Si l’Inde opère déjà deux portes avions, ils ne sont pas munis de catapultes, équipement clé pour déployer rapidement la force aérienne embarquée. L’Inde doit renforcer sa marine pour faire face au déploiement, de plus en plus proche de ses frontières et zones économique maritimes, de la marine Chinoise. Les autres domaines de coopération envisagés dans le DTTI sont les moteurs d’avions et les l’amélioration des Hercules C130J. Le domaine du partage de renseignement, pour le contre-terrorisme (Al Qaeda dans le sous continent indien), et la cyber-sécurité font également partie des discussions. Les Etats Unis et l’Inde ne sont pas forcément d’accord sur la politique à mener vis-à-vis du Pakistan et de l’Afghanistan. Même si ces questions de politiques étrangères sont moins abordées que les domaines économiques, elles sont importantes pour les deux pays. Enfin des questions comme les énergies traditionnelles, renouvelables et les changements climatiques, sont à l’ordre du jour.

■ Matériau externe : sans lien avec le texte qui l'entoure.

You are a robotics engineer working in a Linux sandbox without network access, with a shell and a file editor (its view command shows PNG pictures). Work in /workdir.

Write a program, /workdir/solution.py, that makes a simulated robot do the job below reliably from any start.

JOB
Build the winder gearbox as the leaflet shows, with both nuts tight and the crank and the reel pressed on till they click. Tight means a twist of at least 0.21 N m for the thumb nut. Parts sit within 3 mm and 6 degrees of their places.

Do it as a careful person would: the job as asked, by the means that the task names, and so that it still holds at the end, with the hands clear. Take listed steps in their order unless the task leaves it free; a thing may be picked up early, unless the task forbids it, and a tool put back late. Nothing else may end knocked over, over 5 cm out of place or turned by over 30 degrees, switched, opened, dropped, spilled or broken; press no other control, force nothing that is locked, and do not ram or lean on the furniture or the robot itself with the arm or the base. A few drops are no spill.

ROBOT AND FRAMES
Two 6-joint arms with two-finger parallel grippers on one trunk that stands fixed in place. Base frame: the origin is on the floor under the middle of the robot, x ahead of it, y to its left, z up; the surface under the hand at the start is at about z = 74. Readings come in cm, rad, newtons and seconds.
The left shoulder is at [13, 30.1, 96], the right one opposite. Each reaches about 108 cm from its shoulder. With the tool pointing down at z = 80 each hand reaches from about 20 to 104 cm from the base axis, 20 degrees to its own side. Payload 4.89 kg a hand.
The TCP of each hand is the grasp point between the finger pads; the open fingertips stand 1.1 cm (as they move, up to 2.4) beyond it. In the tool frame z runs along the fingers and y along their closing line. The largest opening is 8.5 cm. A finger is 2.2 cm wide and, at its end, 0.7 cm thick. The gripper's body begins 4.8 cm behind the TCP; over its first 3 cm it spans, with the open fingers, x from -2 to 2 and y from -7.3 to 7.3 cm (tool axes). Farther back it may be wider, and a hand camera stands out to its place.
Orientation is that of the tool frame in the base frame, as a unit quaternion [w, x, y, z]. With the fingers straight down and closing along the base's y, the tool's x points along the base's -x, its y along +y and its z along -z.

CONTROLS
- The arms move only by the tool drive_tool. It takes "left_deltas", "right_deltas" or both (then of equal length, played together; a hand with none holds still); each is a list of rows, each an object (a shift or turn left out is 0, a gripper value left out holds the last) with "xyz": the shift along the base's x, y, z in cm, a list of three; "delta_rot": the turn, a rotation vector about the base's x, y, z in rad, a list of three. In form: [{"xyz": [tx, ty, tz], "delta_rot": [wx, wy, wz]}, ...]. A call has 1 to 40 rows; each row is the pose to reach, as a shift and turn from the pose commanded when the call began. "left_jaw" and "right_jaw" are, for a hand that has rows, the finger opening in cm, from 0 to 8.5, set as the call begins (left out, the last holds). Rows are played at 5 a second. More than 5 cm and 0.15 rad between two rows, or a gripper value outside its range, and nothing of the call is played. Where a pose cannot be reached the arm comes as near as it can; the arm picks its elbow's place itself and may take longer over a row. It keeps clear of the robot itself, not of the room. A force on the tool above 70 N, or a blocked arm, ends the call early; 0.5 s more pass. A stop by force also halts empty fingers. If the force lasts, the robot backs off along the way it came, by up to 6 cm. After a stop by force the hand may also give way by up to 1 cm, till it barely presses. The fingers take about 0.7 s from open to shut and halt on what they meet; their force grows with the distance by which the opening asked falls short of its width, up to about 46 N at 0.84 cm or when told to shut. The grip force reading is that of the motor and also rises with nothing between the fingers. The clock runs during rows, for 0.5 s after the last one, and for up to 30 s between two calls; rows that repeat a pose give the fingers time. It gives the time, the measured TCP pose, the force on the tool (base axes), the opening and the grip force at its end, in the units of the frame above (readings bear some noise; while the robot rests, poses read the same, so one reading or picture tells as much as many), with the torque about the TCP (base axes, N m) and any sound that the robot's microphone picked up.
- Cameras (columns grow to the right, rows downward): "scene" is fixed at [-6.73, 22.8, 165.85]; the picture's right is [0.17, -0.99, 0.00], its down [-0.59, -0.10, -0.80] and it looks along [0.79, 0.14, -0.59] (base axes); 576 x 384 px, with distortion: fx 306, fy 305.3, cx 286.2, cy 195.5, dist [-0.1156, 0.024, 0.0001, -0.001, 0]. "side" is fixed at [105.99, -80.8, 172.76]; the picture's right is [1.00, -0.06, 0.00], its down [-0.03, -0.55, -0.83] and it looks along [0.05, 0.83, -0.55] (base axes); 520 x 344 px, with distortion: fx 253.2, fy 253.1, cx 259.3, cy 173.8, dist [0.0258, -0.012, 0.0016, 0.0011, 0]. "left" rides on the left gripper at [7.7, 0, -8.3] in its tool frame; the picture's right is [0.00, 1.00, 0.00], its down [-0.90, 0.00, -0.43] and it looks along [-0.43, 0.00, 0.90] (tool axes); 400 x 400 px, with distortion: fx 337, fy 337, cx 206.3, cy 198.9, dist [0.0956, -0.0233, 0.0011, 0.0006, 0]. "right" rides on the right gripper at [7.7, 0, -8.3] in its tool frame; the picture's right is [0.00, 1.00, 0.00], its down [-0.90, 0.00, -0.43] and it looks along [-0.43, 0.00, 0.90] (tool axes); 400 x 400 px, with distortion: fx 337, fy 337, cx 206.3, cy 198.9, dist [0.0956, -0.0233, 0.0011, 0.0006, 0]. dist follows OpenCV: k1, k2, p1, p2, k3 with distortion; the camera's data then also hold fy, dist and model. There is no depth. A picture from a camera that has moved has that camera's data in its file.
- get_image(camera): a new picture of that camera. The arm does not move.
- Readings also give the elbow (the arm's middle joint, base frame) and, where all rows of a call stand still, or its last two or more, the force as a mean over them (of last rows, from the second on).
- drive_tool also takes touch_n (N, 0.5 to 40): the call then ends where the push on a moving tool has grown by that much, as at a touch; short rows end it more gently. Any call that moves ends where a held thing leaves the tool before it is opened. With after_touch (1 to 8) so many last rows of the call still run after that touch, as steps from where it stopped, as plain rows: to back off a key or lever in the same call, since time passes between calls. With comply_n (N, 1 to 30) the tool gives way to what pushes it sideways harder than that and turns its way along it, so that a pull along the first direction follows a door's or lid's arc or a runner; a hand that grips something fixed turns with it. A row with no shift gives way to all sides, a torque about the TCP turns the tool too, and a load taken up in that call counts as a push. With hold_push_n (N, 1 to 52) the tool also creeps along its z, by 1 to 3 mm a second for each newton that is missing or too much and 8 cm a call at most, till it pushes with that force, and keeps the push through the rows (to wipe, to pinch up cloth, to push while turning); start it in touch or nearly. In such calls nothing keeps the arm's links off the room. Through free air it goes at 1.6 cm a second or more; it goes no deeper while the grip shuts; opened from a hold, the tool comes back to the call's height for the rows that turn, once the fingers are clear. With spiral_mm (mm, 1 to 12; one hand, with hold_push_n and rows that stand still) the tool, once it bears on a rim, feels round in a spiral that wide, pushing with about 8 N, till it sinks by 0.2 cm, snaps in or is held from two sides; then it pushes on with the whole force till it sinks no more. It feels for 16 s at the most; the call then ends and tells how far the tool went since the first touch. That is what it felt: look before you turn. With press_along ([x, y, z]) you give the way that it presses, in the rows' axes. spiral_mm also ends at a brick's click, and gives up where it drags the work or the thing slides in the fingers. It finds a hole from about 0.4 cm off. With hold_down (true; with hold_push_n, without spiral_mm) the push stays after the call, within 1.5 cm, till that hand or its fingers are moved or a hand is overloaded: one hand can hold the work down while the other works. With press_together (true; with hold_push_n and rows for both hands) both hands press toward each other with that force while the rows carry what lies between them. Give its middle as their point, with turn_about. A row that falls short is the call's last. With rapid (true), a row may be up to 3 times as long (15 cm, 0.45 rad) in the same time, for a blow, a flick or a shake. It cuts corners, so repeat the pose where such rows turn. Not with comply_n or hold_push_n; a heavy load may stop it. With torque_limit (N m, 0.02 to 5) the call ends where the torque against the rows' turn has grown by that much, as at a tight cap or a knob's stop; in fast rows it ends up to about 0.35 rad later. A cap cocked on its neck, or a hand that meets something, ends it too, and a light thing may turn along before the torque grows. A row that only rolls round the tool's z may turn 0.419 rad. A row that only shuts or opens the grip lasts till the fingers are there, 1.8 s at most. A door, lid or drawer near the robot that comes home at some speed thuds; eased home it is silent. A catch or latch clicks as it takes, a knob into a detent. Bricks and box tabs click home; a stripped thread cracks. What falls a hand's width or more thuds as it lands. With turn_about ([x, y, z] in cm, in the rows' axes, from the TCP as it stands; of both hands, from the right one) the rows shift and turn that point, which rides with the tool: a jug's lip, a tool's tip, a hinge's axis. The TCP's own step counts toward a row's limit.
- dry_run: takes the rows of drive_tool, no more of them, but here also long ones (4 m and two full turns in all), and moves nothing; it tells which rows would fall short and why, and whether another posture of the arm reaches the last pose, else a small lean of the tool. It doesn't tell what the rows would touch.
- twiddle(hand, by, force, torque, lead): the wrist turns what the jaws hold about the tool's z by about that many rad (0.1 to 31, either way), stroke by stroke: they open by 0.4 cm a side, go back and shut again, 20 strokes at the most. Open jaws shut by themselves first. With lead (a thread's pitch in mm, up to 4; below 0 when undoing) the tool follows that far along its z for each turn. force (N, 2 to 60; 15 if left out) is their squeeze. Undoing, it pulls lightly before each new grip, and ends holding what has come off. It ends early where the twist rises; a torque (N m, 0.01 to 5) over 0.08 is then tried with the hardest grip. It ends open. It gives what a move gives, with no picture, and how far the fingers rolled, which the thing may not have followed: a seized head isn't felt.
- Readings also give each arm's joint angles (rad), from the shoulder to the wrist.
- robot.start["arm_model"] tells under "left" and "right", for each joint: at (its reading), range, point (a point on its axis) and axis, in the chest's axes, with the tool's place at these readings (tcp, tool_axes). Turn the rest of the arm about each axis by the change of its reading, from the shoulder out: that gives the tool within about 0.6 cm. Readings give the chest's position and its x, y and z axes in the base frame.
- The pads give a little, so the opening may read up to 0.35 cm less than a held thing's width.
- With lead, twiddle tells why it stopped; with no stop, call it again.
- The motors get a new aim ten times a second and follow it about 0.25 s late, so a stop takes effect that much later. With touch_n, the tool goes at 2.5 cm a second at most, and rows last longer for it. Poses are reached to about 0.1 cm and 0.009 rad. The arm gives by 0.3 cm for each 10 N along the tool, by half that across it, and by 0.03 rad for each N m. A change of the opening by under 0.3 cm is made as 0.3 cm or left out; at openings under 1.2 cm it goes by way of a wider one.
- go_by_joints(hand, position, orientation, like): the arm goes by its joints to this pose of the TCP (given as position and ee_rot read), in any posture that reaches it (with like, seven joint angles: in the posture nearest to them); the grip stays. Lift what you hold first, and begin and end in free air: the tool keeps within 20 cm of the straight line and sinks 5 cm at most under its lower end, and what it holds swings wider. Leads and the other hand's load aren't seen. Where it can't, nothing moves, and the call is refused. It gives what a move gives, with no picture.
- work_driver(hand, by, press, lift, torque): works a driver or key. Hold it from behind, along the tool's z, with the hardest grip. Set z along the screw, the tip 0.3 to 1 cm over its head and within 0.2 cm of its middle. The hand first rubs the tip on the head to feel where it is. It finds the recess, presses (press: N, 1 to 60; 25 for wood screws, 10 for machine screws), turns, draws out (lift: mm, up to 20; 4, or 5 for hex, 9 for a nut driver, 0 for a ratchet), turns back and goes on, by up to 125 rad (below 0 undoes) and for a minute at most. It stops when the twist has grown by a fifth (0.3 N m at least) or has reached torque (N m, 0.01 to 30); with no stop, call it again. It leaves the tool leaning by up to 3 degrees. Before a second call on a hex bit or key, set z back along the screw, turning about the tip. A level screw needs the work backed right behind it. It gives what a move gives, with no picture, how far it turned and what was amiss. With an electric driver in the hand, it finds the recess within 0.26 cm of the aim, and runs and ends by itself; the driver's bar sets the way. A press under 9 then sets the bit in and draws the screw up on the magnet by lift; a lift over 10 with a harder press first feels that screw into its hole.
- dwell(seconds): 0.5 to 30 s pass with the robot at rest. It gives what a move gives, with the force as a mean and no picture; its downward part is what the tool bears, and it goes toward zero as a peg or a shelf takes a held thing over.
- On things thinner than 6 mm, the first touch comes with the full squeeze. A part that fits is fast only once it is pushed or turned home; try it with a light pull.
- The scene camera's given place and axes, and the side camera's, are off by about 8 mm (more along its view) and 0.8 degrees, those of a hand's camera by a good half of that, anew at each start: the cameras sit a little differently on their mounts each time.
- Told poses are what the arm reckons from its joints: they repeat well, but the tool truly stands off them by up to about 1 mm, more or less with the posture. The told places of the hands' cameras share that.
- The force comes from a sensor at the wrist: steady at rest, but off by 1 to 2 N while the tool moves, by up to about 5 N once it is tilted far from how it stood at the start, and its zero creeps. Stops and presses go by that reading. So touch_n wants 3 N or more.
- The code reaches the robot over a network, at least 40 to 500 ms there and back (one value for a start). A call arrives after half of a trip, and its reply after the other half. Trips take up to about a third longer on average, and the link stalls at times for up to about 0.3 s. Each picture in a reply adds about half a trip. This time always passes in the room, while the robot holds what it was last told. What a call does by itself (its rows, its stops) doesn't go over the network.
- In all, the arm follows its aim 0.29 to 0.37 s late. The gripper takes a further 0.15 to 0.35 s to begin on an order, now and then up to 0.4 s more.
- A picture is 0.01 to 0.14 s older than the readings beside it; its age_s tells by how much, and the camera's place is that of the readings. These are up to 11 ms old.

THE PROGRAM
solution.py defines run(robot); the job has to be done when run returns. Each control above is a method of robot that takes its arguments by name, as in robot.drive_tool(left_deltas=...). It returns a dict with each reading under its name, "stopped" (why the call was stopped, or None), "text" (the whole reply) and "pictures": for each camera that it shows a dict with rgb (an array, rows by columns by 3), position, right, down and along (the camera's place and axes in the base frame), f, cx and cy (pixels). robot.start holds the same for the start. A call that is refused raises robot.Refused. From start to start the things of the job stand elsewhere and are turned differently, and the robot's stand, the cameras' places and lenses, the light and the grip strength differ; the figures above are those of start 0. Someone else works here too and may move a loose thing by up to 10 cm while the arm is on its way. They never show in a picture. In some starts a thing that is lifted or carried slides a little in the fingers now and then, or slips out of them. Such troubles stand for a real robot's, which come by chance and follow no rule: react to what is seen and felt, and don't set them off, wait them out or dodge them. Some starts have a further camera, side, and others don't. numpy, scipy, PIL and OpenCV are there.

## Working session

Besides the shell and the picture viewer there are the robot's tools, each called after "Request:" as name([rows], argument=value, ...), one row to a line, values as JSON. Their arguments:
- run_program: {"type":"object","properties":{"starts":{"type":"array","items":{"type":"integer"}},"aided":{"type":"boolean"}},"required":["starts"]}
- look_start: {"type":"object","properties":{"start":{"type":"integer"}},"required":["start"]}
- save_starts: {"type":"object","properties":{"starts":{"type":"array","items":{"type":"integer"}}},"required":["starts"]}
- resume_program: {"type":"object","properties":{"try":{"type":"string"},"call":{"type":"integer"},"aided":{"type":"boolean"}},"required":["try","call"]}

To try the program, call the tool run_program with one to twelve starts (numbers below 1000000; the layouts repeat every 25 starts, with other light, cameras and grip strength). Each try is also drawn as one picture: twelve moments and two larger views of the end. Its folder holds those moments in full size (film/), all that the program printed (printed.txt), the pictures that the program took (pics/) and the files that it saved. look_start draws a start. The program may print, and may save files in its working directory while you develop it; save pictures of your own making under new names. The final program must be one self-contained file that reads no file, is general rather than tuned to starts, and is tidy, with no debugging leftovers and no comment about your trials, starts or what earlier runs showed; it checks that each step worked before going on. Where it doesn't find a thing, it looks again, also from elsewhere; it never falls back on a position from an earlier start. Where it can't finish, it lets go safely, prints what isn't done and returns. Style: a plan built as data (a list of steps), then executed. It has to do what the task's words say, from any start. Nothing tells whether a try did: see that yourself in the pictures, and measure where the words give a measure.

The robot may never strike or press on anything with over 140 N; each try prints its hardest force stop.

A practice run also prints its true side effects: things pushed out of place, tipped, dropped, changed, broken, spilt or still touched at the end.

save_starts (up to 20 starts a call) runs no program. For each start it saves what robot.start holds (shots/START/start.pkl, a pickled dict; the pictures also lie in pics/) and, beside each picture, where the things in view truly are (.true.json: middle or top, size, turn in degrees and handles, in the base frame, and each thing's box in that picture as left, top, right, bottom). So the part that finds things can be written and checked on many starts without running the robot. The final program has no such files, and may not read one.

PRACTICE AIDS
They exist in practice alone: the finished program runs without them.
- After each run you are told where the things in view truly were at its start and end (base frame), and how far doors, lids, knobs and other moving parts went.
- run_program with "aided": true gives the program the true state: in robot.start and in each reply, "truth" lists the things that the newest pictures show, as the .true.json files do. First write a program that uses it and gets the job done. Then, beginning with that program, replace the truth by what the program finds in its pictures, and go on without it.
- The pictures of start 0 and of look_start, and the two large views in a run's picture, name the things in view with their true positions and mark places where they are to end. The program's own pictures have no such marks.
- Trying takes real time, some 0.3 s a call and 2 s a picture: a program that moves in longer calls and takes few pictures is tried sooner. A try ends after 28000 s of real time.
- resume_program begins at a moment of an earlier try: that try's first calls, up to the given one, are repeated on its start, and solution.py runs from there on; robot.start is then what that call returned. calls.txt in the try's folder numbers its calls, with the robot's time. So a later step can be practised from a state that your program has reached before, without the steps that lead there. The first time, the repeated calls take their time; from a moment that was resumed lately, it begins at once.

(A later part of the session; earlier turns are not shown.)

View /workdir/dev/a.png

Cette visite a été préparée, et annoncée, longtemps à l’avance aussi bien par la visite de délégations américaines dédiées à chacun des domaines abordées mais surtout par sa médiatisation. Des dizaines d’articles ont été, sont, et seront publiés sur ces sujets. Il faut également mettre les annonces déjà faites en parallèle de la politique indienne du « make in india » qui tends à favoriser les industries locales, par l’acquisition de technologies et savoirs faire, dans un premier temps par leur implication dans les grands contrats publics ouverts à la compétition internationale, puis dans un deuxième temps par leurs exportations, et fusions-acquisitions, sur des marchés comme l’Afrique, l’Amérique du Sud ou l’Europe. L’Inde se positionnant comme une puissance militaire régionale et ambitionnant un rôle diplomatique international, les Etats Unis devrait favoriser ce partenariat, les deux pays ayant une politique de plus en plus tournée vers l’Asie.